Gurinder Chadha is the first Asian woman film director from Britain,
and Bhaji on the Beach is her first full-length feature film
that has been internationally critically acclaimed. The provocative
and humorous film has been nominated for the Alexandre Korda award
for the Best British Film in the British Academy of Film, Television,
and the Arts. Chadha's first documentary film, I'm British But...,
explores the varied experiences and multiple identities of British-born
Asian youth in different localities in metropolitain, rural, and
regional Britain. Set to the fast pace of Bhangra music, it fundamentally
contests notions of "what it means to be British." Her other films
include "What Do You Call An Indian Woman Who's Funny?" and A Nice
Arrangement. Gurinder was born in Kenya and raised in Southall in
London by East African-born Punjabi parents. This biographical trajectory
of multiple movements is powerfully played out in her vibrant, funny
and "very English" films. Bhaji has points in common with
other socially conscious British directors, particularly the pioneering
Ken Loach, whom Chadha views as a mentor, and Mike Leigh, whose
ideas of extensive rehearsals to define character she has made her
own. Yet Bhaji contains its own unique blend of politics and comedy.

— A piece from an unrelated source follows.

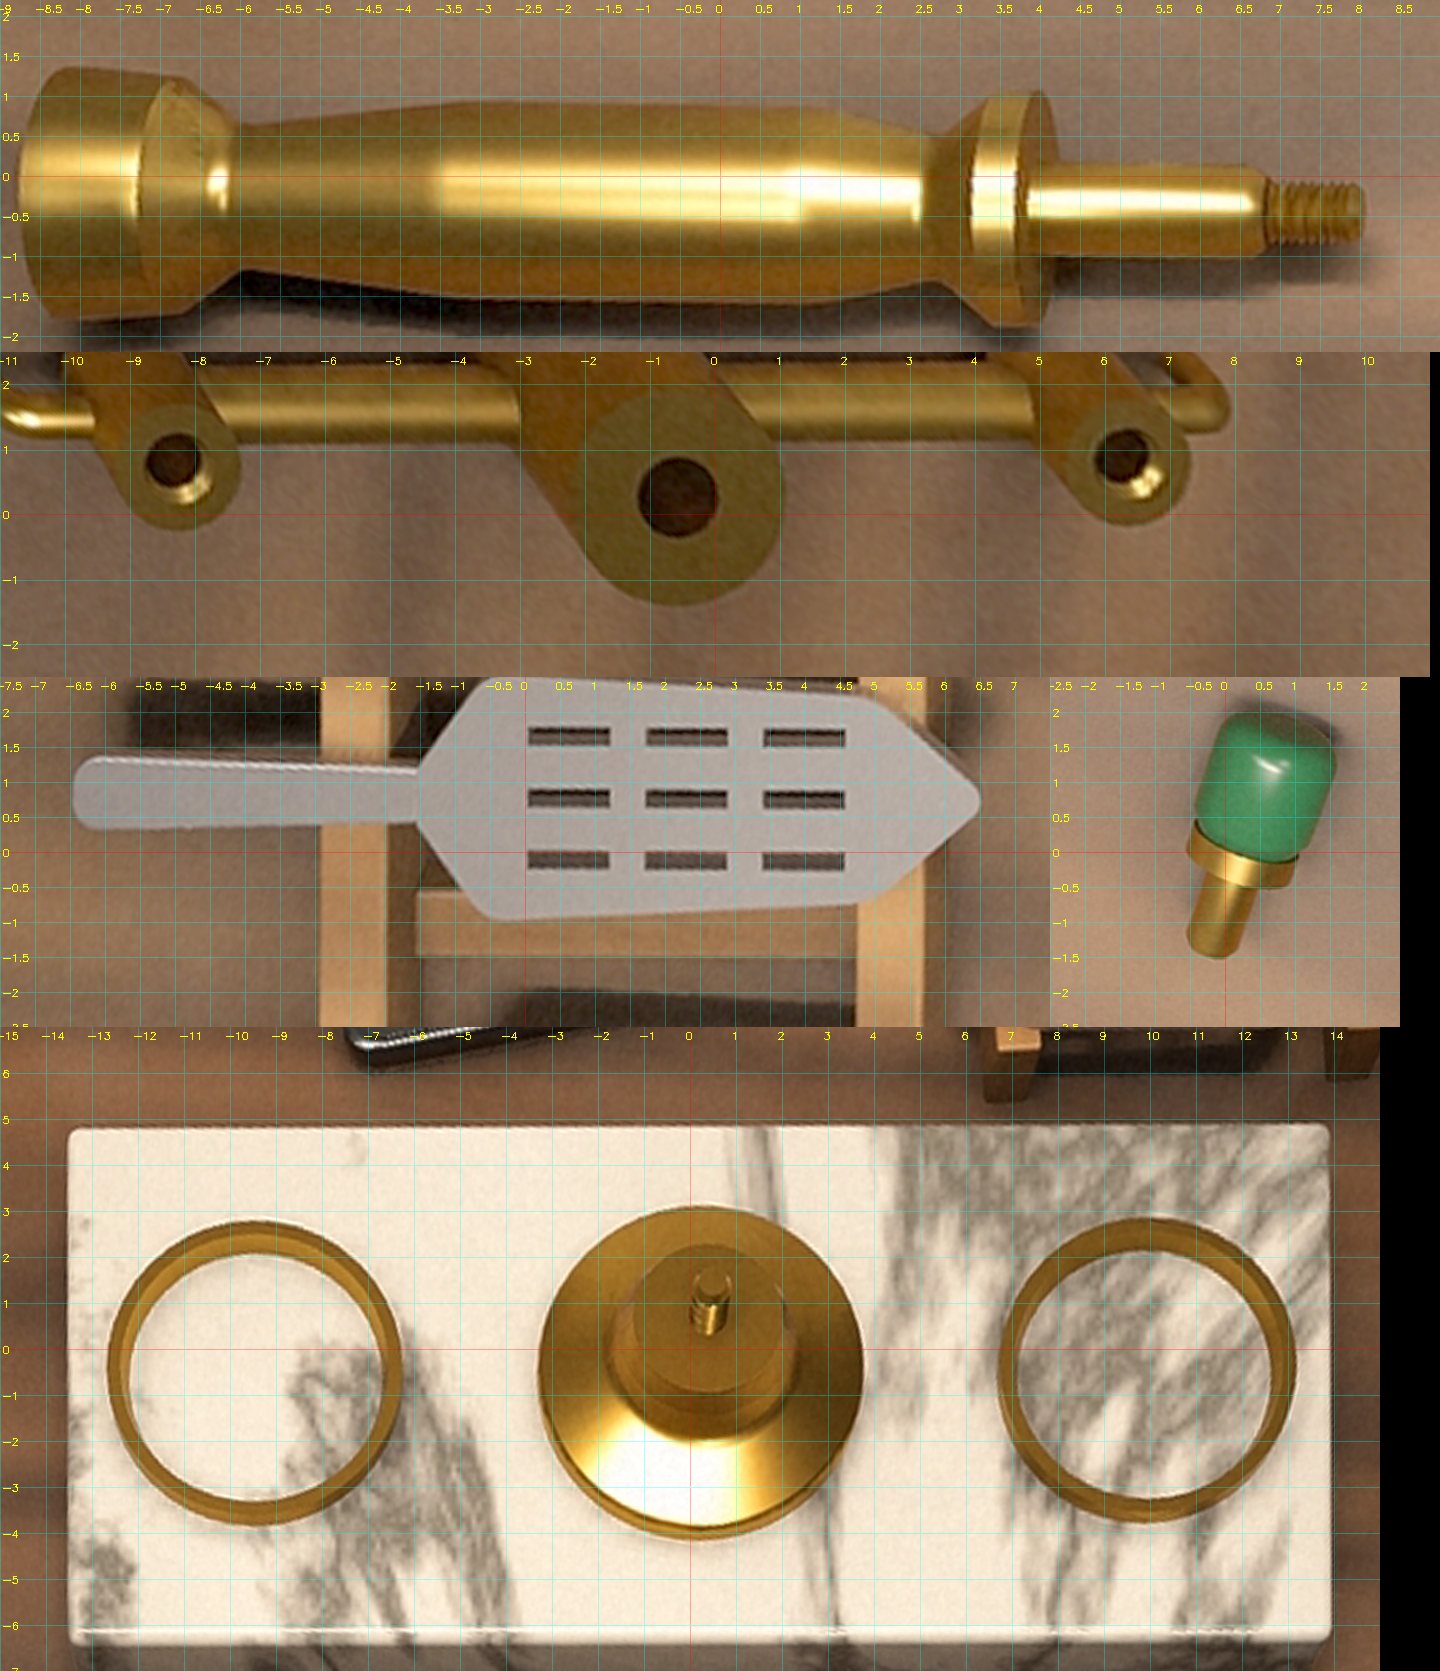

The film was produced by the "Film on Four" series on British television,
which also produced My Beautiful Laundrette, The Crying
Game, and Four Weddings and a Funeral. Chadha received
financing for Bhaji at Barclay's in London, where her father
has been rejected from a job thirty years earlier.
Discussion questions for journal entry and class discussion:
1. Avtar Brah writes in "Gendered Spaces: Women of South Asian
descent in 1980s Britain": "At home, Asian women combine with other
female kin and friends to create a dynamic and lively social and
cultural life. These female cultures are not devoid of contradictions,
tensions, rivalry or intergenerational differences that may spill
over into conflict, but they are constitutive of structures of support
and space within which gender-specific activities, inlcuding leisure,
may be constructed and performed. They are a means of negotiating
and/or combating hierarchies of power in the household and in the
wider community. These cultures are the arena where diverse and
heterogeneous women's identities are played out" (Cartographies
of Diaspora, p. 82). How does Bhaji on the Beach as a film stage
and represent the diversity of experiences, attitudes and concerns
among different generations of South Asian women and the diasporic
community in contemporary Britain?
2. Discuss the interrelationship of politics and humor in the film.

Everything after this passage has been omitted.